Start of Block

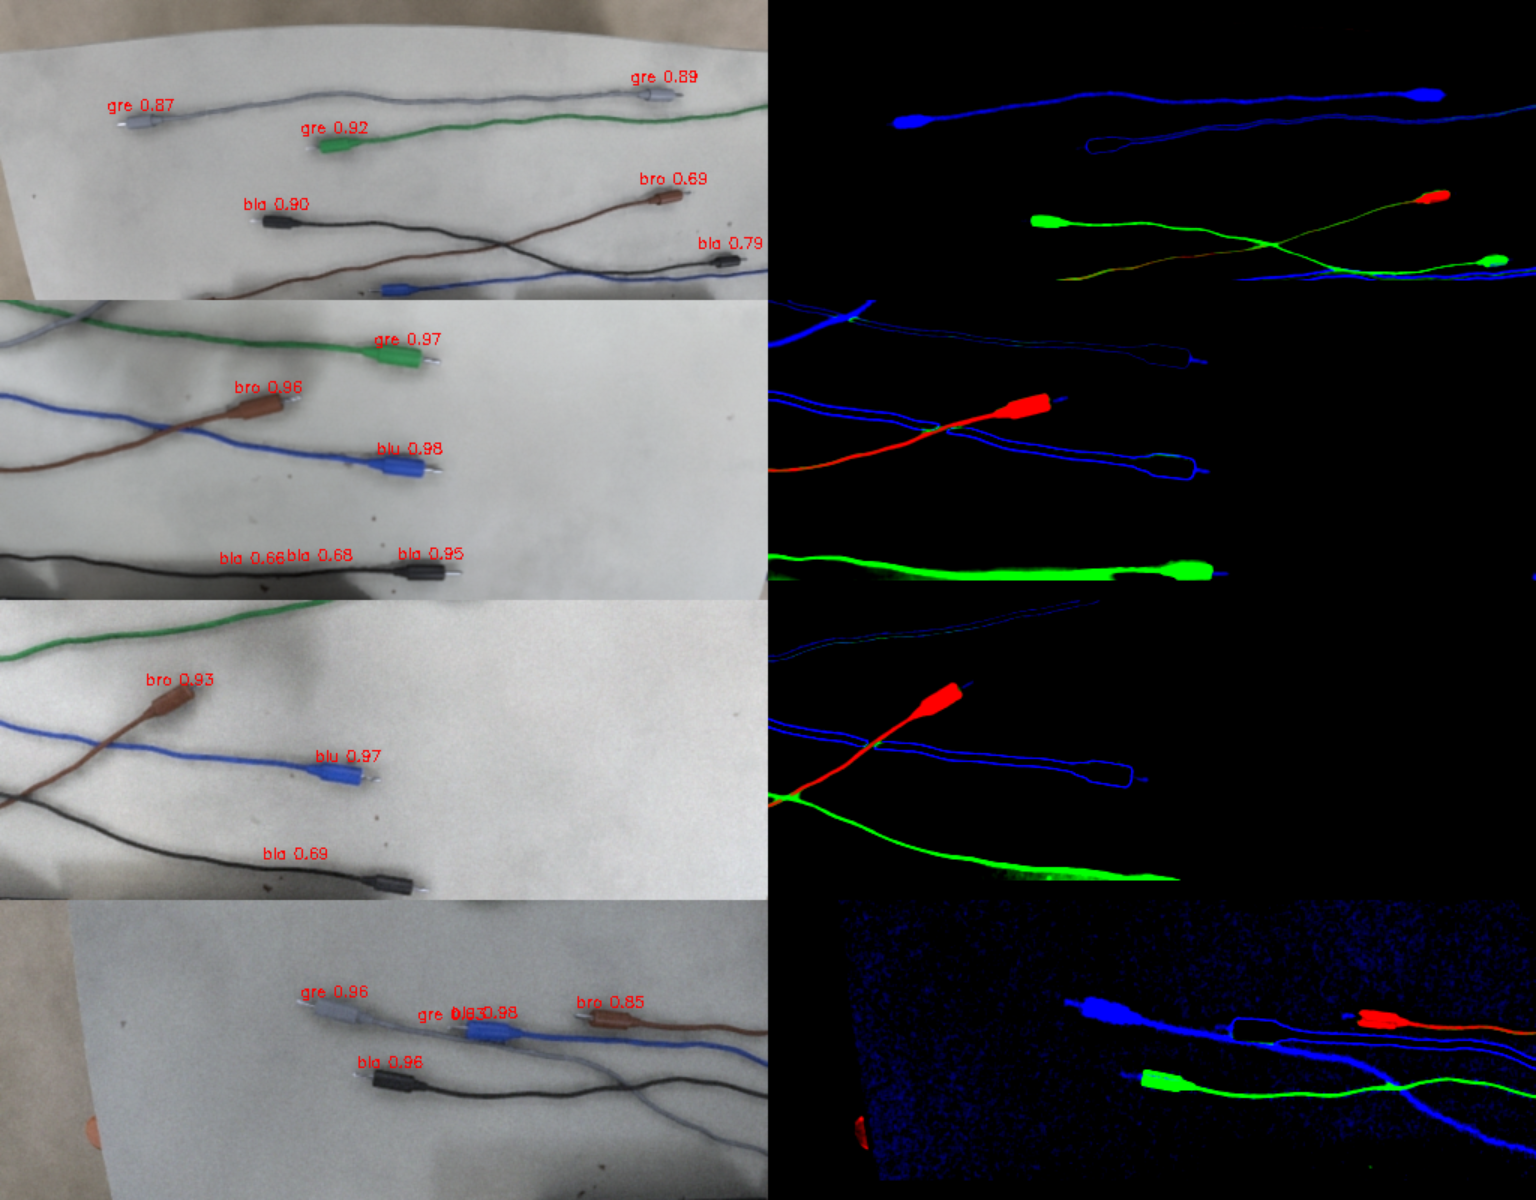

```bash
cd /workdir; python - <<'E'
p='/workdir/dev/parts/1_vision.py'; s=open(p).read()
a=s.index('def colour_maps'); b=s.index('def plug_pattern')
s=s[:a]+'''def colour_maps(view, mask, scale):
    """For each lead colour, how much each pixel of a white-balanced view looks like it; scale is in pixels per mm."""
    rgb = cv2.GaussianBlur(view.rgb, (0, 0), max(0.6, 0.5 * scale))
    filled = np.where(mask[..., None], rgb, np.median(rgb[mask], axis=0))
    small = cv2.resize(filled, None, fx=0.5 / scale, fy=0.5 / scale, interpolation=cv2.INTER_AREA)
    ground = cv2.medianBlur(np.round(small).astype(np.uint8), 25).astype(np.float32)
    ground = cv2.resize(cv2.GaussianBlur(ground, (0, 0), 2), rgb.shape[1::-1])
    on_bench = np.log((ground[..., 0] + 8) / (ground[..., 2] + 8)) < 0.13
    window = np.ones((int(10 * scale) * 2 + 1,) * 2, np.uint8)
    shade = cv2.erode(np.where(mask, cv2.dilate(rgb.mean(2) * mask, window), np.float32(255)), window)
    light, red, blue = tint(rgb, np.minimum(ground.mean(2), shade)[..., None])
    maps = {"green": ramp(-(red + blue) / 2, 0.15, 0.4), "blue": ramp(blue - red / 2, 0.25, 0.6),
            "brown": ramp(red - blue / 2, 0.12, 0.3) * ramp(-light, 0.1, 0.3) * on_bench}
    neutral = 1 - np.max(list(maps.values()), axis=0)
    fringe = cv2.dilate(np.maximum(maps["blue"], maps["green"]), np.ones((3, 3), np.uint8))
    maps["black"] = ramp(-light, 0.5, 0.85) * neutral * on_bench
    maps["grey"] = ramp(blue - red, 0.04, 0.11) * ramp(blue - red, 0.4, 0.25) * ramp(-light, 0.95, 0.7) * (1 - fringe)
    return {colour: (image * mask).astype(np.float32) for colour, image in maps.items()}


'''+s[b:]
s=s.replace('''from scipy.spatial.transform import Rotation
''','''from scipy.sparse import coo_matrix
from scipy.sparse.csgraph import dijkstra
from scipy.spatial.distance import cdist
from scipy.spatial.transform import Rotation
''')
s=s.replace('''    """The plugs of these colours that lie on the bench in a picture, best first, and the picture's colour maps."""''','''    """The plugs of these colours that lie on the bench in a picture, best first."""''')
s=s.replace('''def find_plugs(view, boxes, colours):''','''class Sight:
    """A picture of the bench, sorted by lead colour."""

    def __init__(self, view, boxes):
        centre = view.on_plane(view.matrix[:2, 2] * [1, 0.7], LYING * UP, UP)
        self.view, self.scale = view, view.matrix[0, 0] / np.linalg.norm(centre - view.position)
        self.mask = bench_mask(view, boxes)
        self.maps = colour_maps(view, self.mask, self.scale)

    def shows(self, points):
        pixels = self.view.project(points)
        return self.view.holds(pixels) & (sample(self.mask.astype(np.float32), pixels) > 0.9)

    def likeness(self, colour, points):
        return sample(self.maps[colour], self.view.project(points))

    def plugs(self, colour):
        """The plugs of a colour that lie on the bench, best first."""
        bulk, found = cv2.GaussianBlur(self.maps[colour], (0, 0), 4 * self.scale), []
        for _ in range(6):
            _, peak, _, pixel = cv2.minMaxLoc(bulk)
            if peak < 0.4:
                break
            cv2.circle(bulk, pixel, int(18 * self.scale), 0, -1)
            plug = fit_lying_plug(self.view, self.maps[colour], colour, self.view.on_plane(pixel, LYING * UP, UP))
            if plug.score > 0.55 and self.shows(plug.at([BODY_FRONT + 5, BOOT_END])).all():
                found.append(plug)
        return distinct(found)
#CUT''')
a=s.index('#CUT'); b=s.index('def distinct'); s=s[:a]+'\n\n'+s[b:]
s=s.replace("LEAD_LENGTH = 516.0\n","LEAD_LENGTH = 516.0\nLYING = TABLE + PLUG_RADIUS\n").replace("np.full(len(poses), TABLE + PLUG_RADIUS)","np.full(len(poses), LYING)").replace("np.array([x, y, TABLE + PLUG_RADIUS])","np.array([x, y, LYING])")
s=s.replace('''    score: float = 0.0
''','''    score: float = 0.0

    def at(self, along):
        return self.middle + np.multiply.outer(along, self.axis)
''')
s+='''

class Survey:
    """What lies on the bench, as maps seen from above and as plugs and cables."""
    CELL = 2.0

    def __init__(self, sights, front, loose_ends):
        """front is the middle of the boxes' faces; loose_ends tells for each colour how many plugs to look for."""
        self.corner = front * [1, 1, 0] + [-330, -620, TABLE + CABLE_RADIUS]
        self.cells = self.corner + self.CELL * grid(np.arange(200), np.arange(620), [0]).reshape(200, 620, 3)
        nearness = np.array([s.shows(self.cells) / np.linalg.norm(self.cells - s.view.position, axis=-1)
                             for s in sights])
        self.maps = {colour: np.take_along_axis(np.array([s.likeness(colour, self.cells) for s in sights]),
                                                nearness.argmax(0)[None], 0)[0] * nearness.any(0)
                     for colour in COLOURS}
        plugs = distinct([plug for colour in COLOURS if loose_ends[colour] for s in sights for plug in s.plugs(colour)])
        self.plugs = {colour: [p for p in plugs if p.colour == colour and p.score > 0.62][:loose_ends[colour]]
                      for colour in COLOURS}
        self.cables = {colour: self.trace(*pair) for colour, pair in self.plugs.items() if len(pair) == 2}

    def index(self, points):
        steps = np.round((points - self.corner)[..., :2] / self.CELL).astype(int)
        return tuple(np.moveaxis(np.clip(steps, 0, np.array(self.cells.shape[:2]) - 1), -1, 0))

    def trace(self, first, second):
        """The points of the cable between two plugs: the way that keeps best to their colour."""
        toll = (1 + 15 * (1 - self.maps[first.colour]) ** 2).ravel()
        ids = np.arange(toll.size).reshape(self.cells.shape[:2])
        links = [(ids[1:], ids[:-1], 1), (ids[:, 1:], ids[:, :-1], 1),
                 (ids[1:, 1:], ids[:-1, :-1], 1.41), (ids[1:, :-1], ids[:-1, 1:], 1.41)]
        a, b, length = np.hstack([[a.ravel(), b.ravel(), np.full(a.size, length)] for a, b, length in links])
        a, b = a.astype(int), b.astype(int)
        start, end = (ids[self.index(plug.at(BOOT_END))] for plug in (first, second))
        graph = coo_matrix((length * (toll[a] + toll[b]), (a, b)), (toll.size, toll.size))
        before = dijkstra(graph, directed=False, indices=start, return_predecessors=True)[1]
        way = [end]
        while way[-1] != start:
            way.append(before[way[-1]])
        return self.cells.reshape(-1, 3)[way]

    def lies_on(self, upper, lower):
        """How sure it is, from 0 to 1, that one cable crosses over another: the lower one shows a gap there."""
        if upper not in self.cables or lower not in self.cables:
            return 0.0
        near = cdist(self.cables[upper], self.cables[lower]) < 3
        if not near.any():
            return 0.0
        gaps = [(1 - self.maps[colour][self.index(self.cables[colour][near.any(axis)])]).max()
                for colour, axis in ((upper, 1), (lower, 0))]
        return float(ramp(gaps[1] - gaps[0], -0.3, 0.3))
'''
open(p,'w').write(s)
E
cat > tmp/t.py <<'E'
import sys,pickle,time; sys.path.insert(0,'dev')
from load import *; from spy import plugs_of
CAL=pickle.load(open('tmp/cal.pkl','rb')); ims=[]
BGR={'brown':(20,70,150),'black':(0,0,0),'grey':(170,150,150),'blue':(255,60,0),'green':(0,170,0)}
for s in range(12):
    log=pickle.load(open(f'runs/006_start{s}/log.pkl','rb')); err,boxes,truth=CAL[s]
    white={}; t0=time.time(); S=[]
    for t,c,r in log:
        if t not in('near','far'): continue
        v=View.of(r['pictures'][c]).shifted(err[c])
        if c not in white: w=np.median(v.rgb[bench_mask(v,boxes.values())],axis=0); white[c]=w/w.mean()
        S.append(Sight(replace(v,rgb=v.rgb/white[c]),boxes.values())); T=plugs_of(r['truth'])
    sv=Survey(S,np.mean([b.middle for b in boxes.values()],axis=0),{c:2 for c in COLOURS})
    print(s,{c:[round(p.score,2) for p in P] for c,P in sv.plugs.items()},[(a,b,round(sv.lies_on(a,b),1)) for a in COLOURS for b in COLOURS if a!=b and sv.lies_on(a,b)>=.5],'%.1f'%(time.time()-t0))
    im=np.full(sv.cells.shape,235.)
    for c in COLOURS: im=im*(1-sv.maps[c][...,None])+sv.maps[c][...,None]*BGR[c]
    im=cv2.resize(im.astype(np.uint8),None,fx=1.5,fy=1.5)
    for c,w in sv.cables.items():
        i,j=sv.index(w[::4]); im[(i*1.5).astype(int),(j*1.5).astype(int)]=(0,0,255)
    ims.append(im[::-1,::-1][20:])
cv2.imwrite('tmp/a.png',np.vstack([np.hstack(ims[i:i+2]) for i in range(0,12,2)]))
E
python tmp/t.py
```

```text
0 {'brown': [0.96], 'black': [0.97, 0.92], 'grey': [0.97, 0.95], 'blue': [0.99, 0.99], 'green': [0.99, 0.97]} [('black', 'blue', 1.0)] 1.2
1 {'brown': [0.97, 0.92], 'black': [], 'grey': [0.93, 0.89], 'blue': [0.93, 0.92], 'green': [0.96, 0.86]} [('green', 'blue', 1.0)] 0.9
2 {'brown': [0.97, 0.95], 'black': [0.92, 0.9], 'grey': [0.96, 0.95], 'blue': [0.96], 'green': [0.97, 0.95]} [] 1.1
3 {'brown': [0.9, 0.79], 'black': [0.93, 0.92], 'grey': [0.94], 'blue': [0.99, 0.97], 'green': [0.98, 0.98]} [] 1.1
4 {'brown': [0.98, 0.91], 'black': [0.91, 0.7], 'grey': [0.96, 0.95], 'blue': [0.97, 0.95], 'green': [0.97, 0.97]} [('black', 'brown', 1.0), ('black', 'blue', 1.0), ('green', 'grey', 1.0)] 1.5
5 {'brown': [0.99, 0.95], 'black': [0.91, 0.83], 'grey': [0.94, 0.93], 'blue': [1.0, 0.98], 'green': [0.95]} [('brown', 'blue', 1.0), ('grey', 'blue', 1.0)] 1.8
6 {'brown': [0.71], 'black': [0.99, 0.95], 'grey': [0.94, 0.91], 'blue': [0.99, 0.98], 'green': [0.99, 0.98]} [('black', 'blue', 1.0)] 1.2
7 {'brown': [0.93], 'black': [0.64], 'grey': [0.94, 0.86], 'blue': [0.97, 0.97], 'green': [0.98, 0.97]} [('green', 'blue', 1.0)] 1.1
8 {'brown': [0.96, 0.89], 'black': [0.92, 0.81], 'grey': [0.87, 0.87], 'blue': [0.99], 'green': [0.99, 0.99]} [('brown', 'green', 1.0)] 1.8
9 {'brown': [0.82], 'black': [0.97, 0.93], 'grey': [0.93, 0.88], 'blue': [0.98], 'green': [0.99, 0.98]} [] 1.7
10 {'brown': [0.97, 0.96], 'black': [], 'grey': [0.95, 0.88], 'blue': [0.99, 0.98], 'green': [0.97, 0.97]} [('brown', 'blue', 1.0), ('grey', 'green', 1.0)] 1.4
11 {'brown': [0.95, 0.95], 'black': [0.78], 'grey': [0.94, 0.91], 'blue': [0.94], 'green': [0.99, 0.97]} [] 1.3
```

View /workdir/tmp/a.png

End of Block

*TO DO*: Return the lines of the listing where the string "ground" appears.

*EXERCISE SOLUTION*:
    ground = cv2.medianBlur(np.round(small).astype(np.uint8), 25).astype(np.float32)
    ground = cv2.resize(cv2.GaussianBlur(ground, (0, 0), 2), rgb.shape[1::-1])
    on_bench = np.log((ground[..., 0] + 8) / (ground[..., 2] + 8)) < 0.13
    light, red, blue = tint(rgb, np.minimum(ground.mean(2), shade)[..., None])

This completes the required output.